Iniciada en 2008, la promoción de Comfort Town (ciudad confort) ha creado una isla de población joven, no necesariamente acomodada, pero sí con una fuerte sensibilidad contraria al pasado soviético. En su grupo de Facebook, de más de 10.000 usuarios, es constante el llamamiento al trabajo colectivo y al cuidado de sus manzanas interiores, cerradas a los vehículos. El barrio funciona de un modo colectivo como en pocas partes de la ciudad, llegando incluso a decidir cuestiones de cuidado de zonas comunes mediante votaciones directas.

La herencia soviética. Colocado en la orilla oriental del Dniéper, una de las zonas más pobres de la capital ucrania, el conjunto aparece como una boutade que resalta sobre los bloques de viviendas prefabricadas soviéticas llamadas krushchevki. Los soviéticos potenciaron este tipo de construcción industrializada, que se extendió en todo el bloque comunista, ya fuera La Habana, Pionyang o Brazzaville. Se basaba en sistemas prefabricados de hormigón, que venían a hacer tabula rasa con lo anterior, homogeneizando la ciudad bajo los prismas de un iniciático Movimiento Moderno. Con la caída de la URSS, los edificios, que eran propiedad del estado, se vendieron a sus propietarios, y estos tuvieron que empezar a hacer frente a unos gastos y trabajos de mantenimiento, y empezaron los problemas.
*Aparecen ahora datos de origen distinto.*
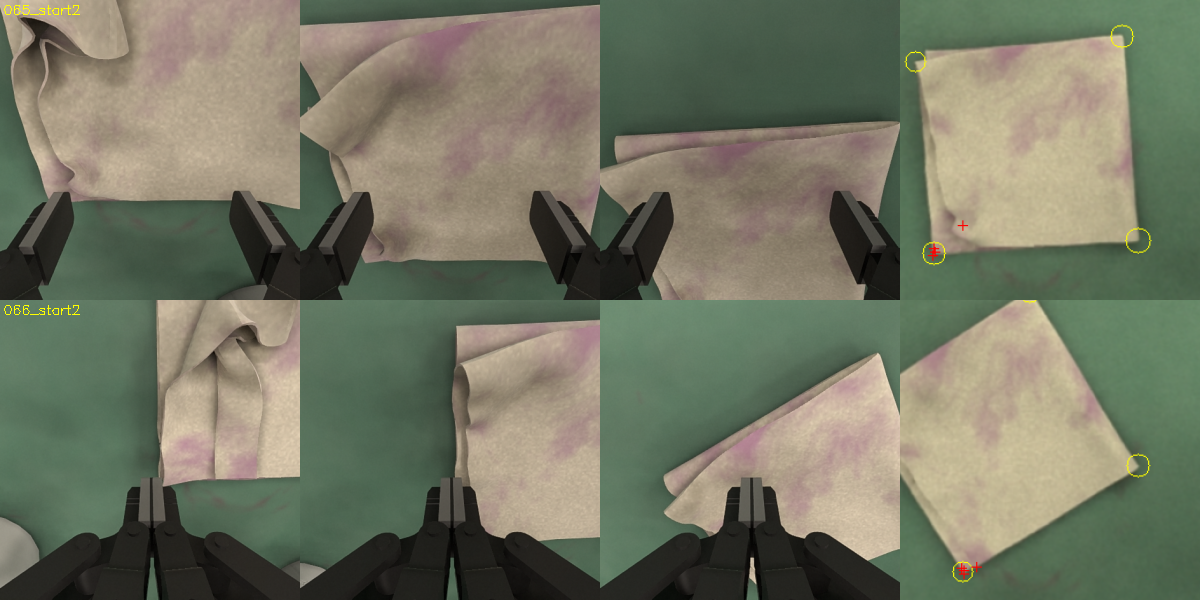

En esta tesitura, el diseño de Comfort Town mantiene un lenguaje de prefabricación –que, a la postre, permite un abaratamiento de costes–, pero reconoce y pretende alejar los defectos de este tipo de herencia soviética: utiliza los balcones franceses –esto es, ventanas de suelo a techo a las que se adosa una barandilla –, moviéndolos de una planta a otra para evitar la monotonía, cambia la altura de los edificios y huye de la cubierta plana y, sobre todo, tiñe de colores los hormigones, creando una sensación única que nos habla de la ruptura de una sociedad con un pasado y una arquitectura determinada.